Le tournage du septième long-métrage de Gérard Pirès s’achève le 10 décembre 1979. L’Entourloupe sort sur les écrans le 9 avril 1980 et récolte un accueil public et critique mitigé. Seulement 90.000 spectateurs se déplacent en salles, tandis que la presse dénonce un film « odieux, bête et méchant » (Télérama) et évoque, via Le Canard enchaîné, « les rires gênants » provoqués par les dialogues à caractère racistes et antisémites de Michel Audiard. Une référence, sans doute, au personnage de Ben Simon, le VRP juif interprété par Daniel Laloux, cible permanente des railleries de Castelard — « Je ne vous ai pas engagé en dépit que vous soyez juif, mais parce que vous êtes juif. Je tablais sur vos vertus ancestrales dont vous êtes malheureusement dépourvu : vous êtes un déplorable vendeur », lui assène Castelard, avant d’ajouter : « Et en plus, c’est un sale youpin ». « Le personnage de Bensimon était un clin d’œil à Gilles Bensimon, le grand photographe de mode, explique Gérard Pirès. Bien souvent, les gens ne comprennent pas le deuxième degré. C’est même pour ça que j’ai glissé une phrase précise dans le film : dans une scène, deux arabes discutent dans un fossé. Des paysans passent et ils ne comprennent pas ce qu’ils se racontent. Ils disent : « ça doit être des Portugais », en clin d’œil à mes origines portugaises. »

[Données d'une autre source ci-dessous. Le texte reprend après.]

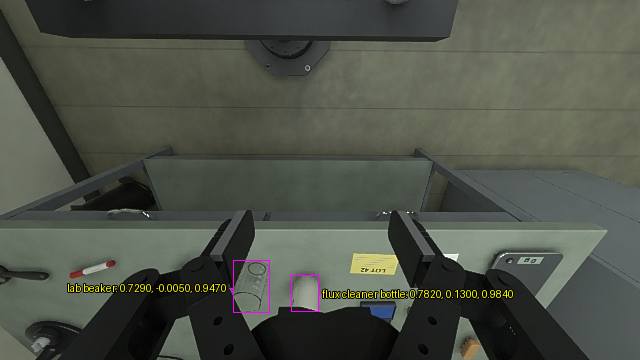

Au lendemain de l’insuccès de L’Entourloupe, Gérard Pirès retrouve Jacques Dutronc pour Rends-moi la clé, puis envisage de tourner une nouvelle comédie basée sur un livre d’Italo Svevo sur un scénario de Françoise Giroud. Le 31 juillet 1981, son projet est annulé en raison d’un grave accident de la route. « J’ai eu les cordes vocales tranchées dans un accident de moto. Depuis, je porte une canule. Je ne pouvais plus faire de films, alors je suis passé à la pub. »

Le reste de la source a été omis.